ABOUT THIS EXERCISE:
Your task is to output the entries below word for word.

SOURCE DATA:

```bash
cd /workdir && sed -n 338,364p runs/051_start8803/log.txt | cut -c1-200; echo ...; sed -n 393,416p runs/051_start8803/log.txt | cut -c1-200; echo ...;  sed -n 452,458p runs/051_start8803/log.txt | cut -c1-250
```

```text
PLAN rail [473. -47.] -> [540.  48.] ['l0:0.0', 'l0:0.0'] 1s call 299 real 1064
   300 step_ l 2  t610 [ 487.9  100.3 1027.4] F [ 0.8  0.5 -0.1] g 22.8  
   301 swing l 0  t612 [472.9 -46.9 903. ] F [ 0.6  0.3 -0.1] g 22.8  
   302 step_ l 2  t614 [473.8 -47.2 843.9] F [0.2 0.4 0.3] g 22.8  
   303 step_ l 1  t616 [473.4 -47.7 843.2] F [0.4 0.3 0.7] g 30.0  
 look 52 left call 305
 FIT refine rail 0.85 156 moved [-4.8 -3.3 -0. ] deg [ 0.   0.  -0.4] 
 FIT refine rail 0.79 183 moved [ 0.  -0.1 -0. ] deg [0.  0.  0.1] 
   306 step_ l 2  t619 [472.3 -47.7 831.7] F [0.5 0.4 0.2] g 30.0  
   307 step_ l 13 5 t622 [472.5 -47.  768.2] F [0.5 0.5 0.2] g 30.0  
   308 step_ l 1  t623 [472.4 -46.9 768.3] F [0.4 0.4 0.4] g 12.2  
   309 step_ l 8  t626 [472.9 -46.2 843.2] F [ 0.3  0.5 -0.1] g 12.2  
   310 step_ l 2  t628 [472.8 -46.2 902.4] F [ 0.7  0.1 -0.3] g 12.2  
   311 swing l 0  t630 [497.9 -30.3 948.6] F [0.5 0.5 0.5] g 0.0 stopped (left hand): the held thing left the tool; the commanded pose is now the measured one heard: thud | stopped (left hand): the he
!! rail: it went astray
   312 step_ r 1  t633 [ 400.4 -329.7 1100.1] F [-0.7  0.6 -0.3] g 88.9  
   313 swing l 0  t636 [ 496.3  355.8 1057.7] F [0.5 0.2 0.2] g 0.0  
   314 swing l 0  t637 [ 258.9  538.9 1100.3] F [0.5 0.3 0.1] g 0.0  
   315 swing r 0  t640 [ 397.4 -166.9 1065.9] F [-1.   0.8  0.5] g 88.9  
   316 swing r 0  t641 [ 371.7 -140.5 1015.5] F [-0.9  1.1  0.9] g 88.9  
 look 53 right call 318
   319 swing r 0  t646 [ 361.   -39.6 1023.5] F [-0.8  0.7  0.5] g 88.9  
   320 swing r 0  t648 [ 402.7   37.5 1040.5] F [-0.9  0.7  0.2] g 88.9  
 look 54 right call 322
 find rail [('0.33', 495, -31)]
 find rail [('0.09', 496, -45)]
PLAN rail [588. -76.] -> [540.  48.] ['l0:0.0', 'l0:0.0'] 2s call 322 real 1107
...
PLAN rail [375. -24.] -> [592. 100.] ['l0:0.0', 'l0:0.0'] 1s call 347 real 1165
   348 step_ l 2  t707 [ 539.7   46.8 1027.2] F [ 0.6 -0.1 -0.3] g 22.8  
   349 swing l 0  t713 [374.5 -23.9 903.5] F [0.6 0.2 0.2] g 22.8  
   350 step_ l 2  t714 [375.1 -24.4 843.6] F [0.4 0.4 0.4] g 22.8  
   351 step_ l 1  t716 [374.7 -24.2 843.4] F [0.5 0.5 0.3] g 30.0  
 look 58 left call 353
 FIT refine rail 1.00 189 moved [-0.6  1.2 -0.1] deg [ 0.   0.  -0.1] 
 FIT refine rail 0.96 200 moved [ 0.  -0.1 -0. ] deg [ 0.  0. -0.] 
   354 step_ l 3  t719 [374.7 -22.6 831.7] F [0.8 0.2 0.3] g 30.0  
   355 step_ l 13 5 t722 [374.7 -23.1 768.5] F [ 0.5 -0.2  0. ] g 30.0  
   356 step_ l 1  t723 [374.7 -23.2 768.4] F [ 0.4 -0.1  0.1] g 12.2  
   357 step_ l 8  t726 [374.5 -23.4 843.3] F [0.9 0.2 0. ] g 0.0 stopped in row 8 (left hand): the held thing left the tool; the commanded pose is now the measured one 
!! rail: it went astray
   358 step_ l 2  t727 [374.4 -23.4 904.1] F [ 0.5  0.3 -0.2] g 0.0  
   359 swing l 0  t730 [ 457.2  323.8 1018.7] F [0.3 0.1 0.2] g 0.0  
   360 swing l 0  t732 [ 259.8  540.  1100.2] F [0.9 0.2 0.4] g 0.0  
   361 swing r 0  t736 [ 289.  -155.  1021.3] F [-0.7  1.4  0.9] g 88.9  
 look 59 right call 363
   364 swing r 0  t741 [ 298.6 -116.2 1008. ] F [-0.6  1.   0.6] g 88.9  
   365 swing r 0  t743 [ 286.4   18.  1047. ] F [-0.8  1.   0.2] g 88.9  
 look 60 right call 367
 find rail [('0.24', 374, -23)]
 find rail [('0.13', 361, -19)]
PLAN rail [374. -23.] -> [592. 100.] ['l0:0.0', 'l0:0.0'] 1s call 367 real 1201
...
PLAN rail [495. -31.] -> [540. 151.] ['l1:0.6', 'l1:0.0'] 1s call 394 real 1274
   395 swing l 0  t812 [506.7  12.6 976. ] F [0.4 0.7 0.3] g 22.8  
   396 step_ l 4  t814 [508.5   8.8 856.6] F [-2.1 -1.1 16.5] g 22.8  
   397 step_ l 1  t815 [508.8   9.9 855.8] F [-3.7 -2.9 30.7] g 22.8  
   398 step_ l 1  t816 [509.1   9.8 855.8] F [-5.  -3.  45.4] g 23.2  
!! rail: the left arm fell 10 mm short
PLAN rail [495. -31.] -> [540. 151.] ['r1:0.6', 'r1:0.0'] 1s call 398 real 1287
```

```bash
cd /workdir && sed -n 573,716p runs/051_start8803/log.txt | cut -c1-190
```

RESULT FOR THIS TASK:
```bash
cd /workdir && sed -n 338,364p runs/051_start8803/log.txt | cut -c1-200; echo ...; sed -n 393,416p runs/051_start8803/log.txt | cut -c1-200; echo ...;  sed -n 452,458p runs/051_start8803/log.txt | cut -c1-250
```

```text
PLAN rail [473. -47.] -> [540.  48.] ['l0:0.0', 'l0:0.0'] 1s call 299 real 1064
   300 step_ l 2  t610 [ 487.9  100.3 1027.4] F [ 0.8  0.5 -0.1] g 22.8  
   301 swing l 0  t612 [472.9 -46.9 903. ] F [ 0.6  0.3 -0.1] g 22.8  
   302 step_ l 2  t614 [473.8 -47.2 843.9] F [0.2 0.4 0.3] g 22.8  
   303 step_ l 1  t616 [473.4 -47.7 843.2] F [0.4 0.3 0.7] g 30.0  
 look 52 left call 305
 FIT refine rail 0.85 156 moved [-4.8 -3.3 -0. ] deg [ 0.   0.  -0.4] 
 FIT refine rail 0.79 183 moved [ 0.  -0.1 -0. ] deg [0.  0.  0.1] 
   306 step_ l 2  t619 [472.3 -47.7 831.7] F [0.5 0.4 0.2] g 30.0  
   307 step_ l 13 5 t622 [472.5 -47.  768.2] F [0.5 0.5 0.2] g 30.0  
   308 step_ l 1  t623 [472.4 -46.9 768.3] F [0.4 0.4 0.4] g 12.2  
   309 step_ l 8  t626 [472.9 -46.2 843.2] F [ 0.3  0.5 -0.1] g 12.2  
   310 step_ l 2  t628 [472.8 -46.2 902.4] F [ 0.7  0.1 -0.3] g 12.2  
   311 swing l 0  t630 [497.9 -30.3 948.6] F [0.5 0.5 0.5] g 0.0 stopped (left hand): the held thing left the tool; the commanded pose is now the measured one heard: thud | stopped (left hand): the he
!! rail: it went astray
   312 step_ r 1  t633 [ 400.4 -329.7 1100.1] F [-0.7  0.6 -0.3] g 88.9  
   313 swing l 0  t636 [ 496.3  355.8 1057.7] F [0.5 0.2 0.2] g 0.0  
   314 swing l 0  t637 [ 258.9  538.9 1100.3] F [0.5 0.3 0.1] g 0.0  
   315 swing r 0  t640 [ 397.4 -166.9 1065.9] F [-1.   0.8  0.5] g 88.9  
   316 swing r 0  t641 [ 371.7 -140.5 1015.5] F [-0.9  1.1  0.9] g 88.9  
 look 53 right call 318
   319 swing r 0  t646 [ 361.   -39.6 1023.5] F [-0.8  0.7  0.5] g 88.9  
   320 swing r 0  t648 [ 402.7   37.5 1040.5] F [-0.9  0.7  0.2] g 88.9  
 look 54 right call 322
 find rail [('0.33', 495, -31)]
 find rail [('0.09', 496, -45)]
PLAN rail [588. -76.] -> [540.  48.] ['l0:0.0', 'l0:0.0'] 2s call 322 real 1107
...
PLAN rail [375. -24.] -> [592. 100.] ['l0:0.0', 'l0:0.0'] 1s call 347 real 1165
   348 step_ l 2  t707 [ 539.7   46.8 1027.2] F [ 0.6 -0.1 -0.3] g 22.8  
   349 swing l 0  t713 [374.5 -23.9 903.5] F [0.6 0.2 0.2] g 22.8  
   350 step_ l 2  t714 [375.1 -24.4 843.6] F [0.4 0.4 0.4] g 22.8  
   351 step_ l 1  t716 [374.7 -24.2 843.4] F [0.5 0.5 0.3] g 30.0  
 look 58 left call 353
 FIT refine rail 1.00 189 moved [-0.6  1.2 -0.1] deg [ 0.   0.  -0.1] 
 FIT refine rail 0.96 200 moved [ 0.  -0.1 -0. ] deg [ 0.  0. -0.] 
   354 step_ l 3  t719 [374.7 -22.6 831.7] F [0.8 0.2 0.3] g 30.0  
   355 step_ l 13 5 t722 [374.7 -23.1 768.5] F [ 0.5 -0.2  0. ] g 30.0  
   356 step_ l 1  t723 [374.7 -23.2 768.4] F [ 0.4 -0.1  0.1] g 12.2  
   357 step_ l 8  t726 [374.5 -23.4 843.3] F [0.9 0.2 0. ] g 0.0 stopped in row 8 (left hand): the held thing left the tool; the commanded pose is now the measured one 
!! rail: it went astray
   358 step_ l 2  t727 [374.4 -23.4 904.1] F [ 0.5  0.3 -0.2] g 0.0  
   359 swing l 0  t730 [ 457.2  323.8 1018.7] F [0.3 0.1 0.2] g 0.0  
   360 swing l 0  t732 [ 259.8  540.  1100.2] F [0.9 0.2 0.4] g 0.0  
   361 swing r 0  t736 [ 289.  -155.  1021.3] F [-0.7  1.4  0.9] g 88.9  
 look 59 right call 363
   364 swing r 0  t741 [ 298.6 -116.2 1008. ] F [-0.6  1.   0.6] g 88.9  
   365 swing r 0  t743 [ 286.4   18.  1047. ] F [-0.8  1.   0.2] g 88.9  
 look 60 right call 367
 find rail [('0.24', 374, -23)]
 find rail [('0.13', 361, -19)]
PLAN rail [374. -23.] -> [592. 100.] ['l0:0.0', 'l0:0.0'] 1s call 367 real 1201
...
PLAN rail [495. -31.] -> [540. 151.] ['l1:0.6', 'l1:0.0'] 1s call 394 real 1274
   395 swing l 0  t812 [506.7  12.6 976. ] F [0.4 0.7 0.3] g 22.8  
   396 step_ l 4  t814 [508.5   8.8 856.6] F [-2.1 -1.1 16.5] g 22.8  
   397 step_ l 1  t815 [508.8   9.9 855.8] F [-3.7 -2.9 30.7] g 22.8  
   398 step_ l 1  t816 [509.1   9.8 855.8] F [-5.  -3.  45.4] g 23.2  
!! rail: the left arm fell 10 mm short
PLAN rail [495. -31.] -> [540. 151.] ['r1:0.6', 'r1:0.0'] 1s call 398 real 1287
```

```bash
cd /workdir && sed -n 573,716p runs/051_start8803/log.txt | cut -c1-190
```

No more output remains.